A lower temperature value makes the sampling more trusting of the model’s highest probability values. This does cause the rare mishap, however, but that can be taken care of by simple mitigations, such as only regarding the top K logits and/or the top P% highest logits.

An even fancier sampling trick is to consider multiple sequences at the same time, and selecting the one with the highest cumulative probability, in a process called beam search.

Prompting

If you’ve spent any significant amount of time trying to work with ChatGPT, this is probably a concept you’re familiar with.

Like we established before, language models have no sense of context except the one you provide it, which is why prompting is one of the most crucial aspects to getting reasonable outputs from a Large Language Model.

Just take a look at these two conversations on the OpenAI playground

Conversation B

This will probably make more sense when you see the text each conversation was prompted with:

Though this is a fairly exaggerated example, the point to take away here is that prompts are the only way to provide context to a language model, and the only way to get it to behave in a certain way. If you prompt the model with Interstellar dialogue, it will only try to continue the document as it was before, i.e. writing more Interstellar dialogue.

This is also often the reason why LLMs such as ChatGPT tend to respond so confidently with incorrect answers. It requires a fair bit of prompting effort in order to prevent these models from “hallucinating”.

In order to get the response we want from a language model, the best way to go about doing so is to set up an environment where the desired response would be likely to appear. There are also a few tips and tricks when it comes to prompt engineering in this OpenAI article.
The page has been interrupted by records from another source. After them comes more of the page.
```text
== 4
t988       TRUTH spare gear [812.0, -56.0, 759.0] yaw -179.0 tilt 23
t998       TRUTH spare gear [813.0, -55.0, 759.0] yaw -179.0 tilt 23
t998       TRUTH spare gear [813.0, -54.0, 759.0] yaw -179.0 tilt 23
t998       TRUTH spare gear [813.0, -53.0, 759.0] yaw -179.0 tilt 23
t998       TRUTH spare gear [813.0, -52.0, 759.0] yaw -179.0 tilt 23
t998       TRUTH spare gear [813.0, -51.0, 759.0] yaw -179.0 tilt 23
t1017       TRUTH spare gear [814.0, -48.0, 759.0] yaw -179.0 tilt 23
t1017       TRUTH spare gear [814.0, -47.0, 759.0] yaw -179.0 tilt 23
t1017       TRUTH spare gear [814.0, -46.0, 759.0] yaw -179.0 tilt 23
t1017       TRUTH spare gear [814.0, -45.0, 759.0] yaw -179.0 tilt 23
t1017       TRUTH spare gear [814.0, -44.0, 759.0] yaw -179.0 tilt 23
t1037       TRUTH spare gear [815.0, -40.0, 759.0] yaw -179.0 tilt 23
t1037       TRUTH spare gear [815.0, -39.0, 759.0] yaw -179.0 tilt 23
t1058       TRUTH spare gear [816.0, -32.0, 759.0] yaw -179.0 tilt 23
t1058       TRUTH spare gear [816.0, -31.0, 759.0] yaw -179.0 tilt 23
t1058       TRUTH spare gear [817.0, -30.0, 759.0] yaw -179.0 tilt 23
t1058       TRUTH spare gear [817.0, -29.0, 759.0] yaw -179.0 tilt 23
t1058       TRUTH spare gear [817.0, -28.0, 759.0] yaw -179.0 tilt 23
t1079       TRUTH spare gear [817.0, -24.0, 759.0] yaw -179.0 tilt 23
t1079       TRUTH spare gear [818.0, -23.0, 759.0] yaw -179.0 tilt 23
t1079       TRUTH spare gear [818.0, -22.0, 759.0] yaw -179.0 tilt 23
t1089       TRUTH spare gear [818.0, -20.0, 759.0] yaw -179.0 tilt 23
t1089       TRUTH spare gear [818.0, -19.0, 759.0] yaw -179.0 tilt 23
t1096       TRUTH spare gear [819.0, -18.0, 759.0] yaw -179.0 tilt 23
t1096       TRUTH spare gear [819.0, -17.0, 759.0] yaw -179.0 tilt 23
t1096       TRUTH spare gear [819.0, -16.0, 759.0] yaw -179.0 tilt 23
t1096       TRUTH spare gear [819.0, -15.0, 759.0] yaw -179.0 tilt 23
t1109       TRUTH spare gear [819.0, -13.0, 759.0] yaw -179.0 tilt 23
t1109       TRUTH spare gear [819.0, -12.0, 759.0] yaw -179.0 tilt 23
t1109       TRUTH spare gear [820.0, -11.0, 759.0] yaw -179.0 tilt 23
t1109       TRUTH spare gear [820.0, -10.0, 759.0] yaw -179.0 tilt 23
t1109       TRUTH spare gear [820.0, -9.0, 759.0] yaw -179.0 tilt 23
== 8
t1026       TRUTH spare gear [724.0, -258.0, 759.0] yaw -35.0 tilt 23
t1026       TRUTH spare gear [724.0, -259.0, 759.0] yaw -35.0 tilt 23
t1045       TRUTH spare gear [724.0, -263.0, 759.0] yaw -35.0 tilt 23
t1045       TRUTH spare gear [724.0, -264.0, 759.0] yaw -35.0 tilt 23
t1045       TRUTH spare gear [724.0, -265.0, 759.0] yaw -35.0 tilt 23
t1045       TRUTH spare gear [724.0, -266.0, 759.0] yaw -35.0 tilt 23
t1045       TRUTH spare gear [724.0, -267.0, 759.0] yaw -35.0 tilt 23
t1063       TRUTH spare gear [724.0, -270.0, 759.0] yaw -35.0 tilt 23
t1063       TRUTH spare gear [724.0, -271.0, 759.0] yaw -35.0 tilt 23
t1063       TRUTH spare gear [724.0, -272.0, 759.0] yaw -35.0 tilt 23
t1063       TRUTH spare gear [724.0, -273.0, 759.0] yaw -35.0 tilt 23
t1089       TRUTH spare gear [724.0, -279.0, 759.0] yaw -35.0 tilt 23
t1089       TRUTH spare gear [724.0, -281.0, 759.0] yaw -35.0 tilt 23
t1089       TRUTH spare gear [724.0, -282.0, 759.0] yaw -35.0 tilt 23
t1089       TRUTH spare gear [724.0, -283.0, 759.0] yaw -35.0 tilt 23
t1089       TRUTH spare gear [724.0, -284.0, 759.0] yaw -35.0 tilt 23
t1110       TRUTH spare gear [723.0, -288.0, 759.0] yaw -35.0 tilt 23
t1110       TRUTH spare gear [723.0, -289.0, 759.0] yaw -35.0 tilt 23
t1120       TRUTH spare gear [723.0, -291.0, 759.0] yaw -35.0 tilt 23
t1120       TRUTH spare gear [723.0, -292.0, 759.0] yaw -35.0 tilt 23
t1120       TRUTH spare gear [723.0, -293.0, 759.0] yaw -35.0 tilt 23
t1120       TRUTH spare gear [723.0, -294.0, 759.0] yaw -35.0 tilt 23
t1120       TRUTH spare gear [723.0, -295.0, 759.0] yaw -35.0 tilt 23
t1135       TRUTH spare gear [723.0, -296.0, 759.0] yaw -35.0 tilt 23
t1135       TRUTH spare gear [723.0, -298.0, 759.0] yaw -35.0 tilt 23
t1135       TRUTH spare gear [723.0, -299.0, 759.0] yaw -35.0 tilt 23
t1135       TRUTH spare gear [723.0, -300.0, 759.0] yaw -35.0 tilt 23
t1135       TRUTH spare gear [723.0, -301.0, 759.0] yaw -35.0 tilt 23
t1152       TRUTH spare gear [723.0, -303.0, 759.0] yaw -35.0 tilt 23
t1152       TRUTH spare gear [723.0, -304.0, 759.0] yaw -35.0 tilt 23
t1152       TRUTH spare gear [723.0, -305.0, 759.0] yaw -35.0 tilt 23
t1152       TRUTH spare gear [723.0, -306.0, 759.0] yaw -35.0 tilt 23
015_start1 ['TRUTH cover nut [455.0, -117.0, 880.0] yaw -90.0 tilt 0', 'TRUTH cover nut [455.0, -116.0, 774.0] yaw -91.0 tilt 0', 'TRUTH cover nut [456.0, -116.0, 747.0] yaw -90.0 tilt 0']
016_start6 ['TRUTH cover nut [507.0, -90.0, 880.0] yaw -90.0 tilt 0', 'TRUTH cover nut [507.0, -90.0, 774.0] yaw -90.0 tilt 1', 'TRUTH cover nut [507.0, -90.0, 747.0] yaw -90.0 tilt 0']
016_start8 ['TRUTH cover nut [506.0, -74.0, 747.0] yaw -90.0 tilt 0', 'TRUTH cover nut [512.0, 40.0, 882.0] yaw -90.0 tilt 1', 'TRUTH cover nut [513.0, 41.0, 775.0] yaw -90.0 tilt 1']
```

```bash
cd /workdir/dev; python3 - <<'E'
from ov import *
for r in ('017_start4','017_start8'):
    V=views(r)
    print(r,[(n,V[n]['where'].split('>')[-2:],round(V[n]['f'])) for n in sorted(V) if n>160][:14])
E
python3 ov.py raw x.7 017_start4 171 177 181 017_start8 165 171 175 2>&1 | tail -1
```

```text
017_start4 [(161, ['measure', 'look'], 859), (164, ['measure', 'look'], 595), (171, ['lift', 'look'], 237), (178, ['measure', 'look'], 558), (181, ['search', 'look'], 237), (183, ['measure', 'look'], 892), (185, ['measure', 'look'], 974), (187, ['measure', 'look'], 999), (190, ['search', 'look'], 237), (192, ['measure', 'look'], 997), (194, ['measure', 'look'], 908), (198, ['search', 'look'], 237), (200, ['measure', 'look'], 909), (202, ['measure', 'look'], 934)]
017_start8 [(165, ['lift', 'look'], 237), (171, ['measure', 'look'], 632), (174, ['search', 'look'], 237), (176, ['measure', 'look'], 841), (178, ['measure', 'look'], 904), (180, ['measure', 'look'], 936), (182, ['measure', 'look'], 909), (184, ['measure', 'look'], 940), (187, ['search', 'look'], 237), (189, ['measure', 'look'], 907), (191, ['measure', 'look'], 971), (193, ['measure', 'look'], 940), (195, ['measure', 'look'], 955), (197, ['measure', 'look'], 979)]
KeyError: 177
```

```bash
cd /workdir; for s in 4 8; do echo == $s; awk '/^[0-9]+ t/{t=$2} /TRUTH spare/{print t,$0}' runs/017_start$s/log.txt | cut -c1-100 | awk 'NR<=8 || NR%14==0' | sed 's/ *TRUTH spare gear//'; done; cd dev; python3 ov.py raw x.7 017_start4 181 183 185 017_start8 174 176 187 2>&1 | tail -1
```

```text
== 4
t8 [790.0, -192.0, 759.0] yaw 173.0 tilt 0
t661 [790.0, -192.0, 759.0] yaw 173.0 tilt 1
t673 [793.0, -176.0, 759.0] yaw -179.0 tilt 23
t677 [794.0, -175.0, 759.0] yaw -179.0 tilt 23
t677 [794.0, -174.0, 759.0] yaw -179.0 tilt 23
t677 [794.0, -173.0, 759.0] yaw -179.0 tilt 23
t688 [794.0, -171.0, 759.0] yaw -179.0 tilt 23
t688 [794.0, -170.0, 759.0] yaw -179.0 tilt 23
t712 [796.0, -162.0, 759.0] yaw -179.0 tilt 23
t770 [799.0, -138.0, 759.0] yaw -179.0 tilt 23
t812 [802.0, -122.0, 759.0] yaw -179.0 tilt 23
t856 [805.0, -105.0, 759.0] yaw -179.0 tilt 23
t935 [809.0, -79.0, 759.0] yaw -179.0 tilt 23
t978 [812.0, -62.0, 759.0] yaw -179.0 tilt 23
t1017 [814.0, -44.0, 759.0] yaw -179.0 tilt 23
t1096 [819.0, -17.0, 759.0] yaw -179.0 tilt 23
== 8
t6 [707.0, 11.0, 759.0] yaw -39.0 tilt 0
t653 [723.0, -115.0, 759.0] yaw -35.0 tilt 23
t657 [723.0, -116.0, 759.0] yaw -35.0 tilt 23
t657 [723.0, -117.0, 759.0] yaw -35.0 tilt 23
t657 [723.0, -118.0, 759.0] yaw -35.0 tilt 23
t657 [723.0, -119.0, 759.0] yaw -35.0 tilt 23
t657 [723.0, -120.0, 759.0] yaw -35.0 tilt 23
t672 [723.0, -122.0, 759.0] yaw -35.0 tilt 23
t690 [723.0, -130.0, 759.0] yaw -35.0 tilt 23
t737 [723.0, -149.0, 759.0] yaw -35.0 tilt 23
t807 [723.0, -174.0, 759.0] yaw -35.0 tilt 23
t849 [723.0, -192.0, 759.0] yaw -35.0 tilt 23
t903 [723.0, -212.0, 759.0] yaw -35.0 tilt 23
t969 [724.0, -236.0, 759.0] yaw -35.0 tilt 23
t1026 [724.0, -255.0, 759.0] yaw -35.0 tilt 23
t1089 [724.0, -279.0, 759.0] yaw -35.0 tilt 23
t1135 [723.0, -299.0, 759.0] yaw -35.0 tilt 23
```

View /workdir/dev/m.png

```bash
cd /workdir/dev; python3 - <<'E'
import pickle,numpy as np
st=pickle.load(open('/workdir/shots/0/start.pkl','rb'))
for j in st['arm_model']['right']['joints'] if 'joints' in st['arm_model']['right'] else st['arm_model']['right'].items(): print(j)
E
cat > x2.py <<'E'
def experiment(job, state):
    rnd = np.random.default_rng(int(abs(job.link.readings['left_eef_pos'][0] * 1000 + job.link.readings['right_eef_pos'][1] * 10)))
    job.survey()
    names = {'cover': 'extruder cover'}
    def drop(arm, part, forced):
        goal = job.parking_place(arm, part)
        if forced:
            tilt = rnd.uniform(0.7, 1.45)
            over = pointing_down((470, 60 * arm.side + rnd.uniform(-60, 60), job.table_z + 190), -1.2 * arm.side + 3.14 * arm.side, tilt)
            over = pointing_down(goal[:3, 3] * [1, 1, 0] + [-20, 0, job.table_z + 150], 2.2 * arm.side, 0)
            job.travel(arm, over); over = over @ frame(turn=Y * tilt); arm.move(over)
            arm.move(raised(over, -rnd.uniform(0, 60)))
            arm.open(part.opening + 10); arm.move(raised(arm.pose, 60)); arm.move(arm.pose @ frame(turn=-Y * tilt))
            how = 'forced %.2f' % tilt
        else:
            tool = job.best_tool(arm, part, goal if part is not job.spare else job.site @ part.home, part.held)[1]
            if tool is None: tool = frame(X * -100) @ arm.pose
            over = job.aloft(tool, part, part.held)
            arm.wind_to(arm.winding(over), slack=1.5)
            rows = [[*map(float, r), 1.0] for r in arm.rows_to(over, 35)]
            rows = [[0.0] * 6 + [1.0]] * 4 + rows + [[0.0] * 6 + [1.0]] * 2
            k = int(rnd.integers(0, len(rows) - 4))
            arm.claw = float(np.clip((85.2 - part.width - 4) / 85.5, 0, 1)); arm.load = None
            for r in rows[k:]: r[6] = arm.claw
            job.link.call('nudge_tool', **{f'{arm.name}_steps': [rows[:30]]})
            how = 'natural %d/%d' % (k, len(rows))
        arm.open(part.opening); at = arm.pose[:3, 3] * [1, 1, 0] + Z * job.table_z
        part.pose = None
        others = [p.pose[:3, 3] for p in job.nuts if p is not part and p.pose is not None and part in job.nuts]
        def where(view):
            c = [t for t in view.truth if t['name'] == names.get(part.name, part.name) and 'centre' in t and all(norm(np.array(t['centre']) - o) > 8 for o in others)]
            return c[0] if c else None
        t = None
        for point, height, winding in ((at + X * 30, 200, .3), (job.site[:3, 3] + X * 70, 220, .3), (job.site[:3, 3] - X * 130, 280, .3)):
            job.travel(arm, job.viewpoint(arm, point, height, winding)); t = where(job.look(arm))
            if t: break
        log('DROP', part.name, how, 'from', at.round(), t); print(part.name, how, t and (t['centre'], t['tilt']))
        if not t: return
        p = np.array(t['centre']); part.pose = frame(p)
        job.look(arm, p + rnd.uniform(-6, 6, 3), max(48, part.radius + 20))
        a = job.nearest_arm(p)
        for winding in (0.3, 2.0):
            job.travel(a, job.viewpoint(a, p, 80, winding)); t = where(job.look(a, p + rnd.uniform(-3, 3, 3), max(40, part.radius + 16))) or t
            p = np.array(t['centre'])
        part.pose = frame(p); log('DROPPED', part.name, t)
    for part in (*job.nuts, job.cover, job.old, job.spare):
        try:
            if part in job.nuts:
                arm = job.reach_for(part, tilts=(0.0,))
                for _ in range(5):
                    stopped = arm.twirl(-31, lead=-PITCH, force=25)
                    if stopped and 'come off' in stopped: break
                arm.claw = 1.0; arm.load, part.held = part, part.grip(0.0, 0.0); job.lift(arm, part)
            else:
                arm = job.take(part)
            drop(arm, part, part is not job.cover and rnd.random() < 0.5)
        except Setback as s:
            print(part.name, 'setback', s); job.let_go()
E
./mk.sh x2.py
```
An interesting emergent property, as a consequence of this context dependence, is that language models are sometimes very stubborn. Once there’s a response in the model input that contains, let’s say, ChatGPT writing an unfactual statement, there’s a much higher probability of it appearing again.

Just telling it the correct words

This one might seem a little obvious, but the best way to get the model to output what you want, is to restrict its output to those options.

Most people interacting with natural language models don’t do so in this way, but LMs can be very easily used for zero-shot classification. Simply plug the options you want to classify between into the model, and compare the probabilities it outputs for each of the options.

And this can be extended in a myriad of ways, a few of them are

Command generation
Code autocomplete
Deciding what to search on the web
Calculator prompts

In any use case that requires the generation of structured grammar, a language model can simply be plugged into an existing autocompletion system, like a Python language server, for example.

Reinforcement Learning

You probably weren’t expecting to see this here, but OpenAI has pioneered a way to incorporate (relatively) small scale manual labeling to manipulate a language model’s behaviour.

As illustrated in this infographic, OpenAI was able to train a reward model on human labeled responses, which they then used to fine tune GPT using Reinforcement Learning.

Conclusion

The model architecture which makes all of this possible is truly incredible. The Transformer has stood the test of time, going relatively unchanged since it was first introduced in 2017 in the paper “Attention is all you need”. Most of the improvements in AI since then have primarily focused on everything surrounding the Transformer — building massive corpuses of text data, coming up with efficient pipelines to train models with hundreds of billions of parameters, and of course, sampling the results form these models.